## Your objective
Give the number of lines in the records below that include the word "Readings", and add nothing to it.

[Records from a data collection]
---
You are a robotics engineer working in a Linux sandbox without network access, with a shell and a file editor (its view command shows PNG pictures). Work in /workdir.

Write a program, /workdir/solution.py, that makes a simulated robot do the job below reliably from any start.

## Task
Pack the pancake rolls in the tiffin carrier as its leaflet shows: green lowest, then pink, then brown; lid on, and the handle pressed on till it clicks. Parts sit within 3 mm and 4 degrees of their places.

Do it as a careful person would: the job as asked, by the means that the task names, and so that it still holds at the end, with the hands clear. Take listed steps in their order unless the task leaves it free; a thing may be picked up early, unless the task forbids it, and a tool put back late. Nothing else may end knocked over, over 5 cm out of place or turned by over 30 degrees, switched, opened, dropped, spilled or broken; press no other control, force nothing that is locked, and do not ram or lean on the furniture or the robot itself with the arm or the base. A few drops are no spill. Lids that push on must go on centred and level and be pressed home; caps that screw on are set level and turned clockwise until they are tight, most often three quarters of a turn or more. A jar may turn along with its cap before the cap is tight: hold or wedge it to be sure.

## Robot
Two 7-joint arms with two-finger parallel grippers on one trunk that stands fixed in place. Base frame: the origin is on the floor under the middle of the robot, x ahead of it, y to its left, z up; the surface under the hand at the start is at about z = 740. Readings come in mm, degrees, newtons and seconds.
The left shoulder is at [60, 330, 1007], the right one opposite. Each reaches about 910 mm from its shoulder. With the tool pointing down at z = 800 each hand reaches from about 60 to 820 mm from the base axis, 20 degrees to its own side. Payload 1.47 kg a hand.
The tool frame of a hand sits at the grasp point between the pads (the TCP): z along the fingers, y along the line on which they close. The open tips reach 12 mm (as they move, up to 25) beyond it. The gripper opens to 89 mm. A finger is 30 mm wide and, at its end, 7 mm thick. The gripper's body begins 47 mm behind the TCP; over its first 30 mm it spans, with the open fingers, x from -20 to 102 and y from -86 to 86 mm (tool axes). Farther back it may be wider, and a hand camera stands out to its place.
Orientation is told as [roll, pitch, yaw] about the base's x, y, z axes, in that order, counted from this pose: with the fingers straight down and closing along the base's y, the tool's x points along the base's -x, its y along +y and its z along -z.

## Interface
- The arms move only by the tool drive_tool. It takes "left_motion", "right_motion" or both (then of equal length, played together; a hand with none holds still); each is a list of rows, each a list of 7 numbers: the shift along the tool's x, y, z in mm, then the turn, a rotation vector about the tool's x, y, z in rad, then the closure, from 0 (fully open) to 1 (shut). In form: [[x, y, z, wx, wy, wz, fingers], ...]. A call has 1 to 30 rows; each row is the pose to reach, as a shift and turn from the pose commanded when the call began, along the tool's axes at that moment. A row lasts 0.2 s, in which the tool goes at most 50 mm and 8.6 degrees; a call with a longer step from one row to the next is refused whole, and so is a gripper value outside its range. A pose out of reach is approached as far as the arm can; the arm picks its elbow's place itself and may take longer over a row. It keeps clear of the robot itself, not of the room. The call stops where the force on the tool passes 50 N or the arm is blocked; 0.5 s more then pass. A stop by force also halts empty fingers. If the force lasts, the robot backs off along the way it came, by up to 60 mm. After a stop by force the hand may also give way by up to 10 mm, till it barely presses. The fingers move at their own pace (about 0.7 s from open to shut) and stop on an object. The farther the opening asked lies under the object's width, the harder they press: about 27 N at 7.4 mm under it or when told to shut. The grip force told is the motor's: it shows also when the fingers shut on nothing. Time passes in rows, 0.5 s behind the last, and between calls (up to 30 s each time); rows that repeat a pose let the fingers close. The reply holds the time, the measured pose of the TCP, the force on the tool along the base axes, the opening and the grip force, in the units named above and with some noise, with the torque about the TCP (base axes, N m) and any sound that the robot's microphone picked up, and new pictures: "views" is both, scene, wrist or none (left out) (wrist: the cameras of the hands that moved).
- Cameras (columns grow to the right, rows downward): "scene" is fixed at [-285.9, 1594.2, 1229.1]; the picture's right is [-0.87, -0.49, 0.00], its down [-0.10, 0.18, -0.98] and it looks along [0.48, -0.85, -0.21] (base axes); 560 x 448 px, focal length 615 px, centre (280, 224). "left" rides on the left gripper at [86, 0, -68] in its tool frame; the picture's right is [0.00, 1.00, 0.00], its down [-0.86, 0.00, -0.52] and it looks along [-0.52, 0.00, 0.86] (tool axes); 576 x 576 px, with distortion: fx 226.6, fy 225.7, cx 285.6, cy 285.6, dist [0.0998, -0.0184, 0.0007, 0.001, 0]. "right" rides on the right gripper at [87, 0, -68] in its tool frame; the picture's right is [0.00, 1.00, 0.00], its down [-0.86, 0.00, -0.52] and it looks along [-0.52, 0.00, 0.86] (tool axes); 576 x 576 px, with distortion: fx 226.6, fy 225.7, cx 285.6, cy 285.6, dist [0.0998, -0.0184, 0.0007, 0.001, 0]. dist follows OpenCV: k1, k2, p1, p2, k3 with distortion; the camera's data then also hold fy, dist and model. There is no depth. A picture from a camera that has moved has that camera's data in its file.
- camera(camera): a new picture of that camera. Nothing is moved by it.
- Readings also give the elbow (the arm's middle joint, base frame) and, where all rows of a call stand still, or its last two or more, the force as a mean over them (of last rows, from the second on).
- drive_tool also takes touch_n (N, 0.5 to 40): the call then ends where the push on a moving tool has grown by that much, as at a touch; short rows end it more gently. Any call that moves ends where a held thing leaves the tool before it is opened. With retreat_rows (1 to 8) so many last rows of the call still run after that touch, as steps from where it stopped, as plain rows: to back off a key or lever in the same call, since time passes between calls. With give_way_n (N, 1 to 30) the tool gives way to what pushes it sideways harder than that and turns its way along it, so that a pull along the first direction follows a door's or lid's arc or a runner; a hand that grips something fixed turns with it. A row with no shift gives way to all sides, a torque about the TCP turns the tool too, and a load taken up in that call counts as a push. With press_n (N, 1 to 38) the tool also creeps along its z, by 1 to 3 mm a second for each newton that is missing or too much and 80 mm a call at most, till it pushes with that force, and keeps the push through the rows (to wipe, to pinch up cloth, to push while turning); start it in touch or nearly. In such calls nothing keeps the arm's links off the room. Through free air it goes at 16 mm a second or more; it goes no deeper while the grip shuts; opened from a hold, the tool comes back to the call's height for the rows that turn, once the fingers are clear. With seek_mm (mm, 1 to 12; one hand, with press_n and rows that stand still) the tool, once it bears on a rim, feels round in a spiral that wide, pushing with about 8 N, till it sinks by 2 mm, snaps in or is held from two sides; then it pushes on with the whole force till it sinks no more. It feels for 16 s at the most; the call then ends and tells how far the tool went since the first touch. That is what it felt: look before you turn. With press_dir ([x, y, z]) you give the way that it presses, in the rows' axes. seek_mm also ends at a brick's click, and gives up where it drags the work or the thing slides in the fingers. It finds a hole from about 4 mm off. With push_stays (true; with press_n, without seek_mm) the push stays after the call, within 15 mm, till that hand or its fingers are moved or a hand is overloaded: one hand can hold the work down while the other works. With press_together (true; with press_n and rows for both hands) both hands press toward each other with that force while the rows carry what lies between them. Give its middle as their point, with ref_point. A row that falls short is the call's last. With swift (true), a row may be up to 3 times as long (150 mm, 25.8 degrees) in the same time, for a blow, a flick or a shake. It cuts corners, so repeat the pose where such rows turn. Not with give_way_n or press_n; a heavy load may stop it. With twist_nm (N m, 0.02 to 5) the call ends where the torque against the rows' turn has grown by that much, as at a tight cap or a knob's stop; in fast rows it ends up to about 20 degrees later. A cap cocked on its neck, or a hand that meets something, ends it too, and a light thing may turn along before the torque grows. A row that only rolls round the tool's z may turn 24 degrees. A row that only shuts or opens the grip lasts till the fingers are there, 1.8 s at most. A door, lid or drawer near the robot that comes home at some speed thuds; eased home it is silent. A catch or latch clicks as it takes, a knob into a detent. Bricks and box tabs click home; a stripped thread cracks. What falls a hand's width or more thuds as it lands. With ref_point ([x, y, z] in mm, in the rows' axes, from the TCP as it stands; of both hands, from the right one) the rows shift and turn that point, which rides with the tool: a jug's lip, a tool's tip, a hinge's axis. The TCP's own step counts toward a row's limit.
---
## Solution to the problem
2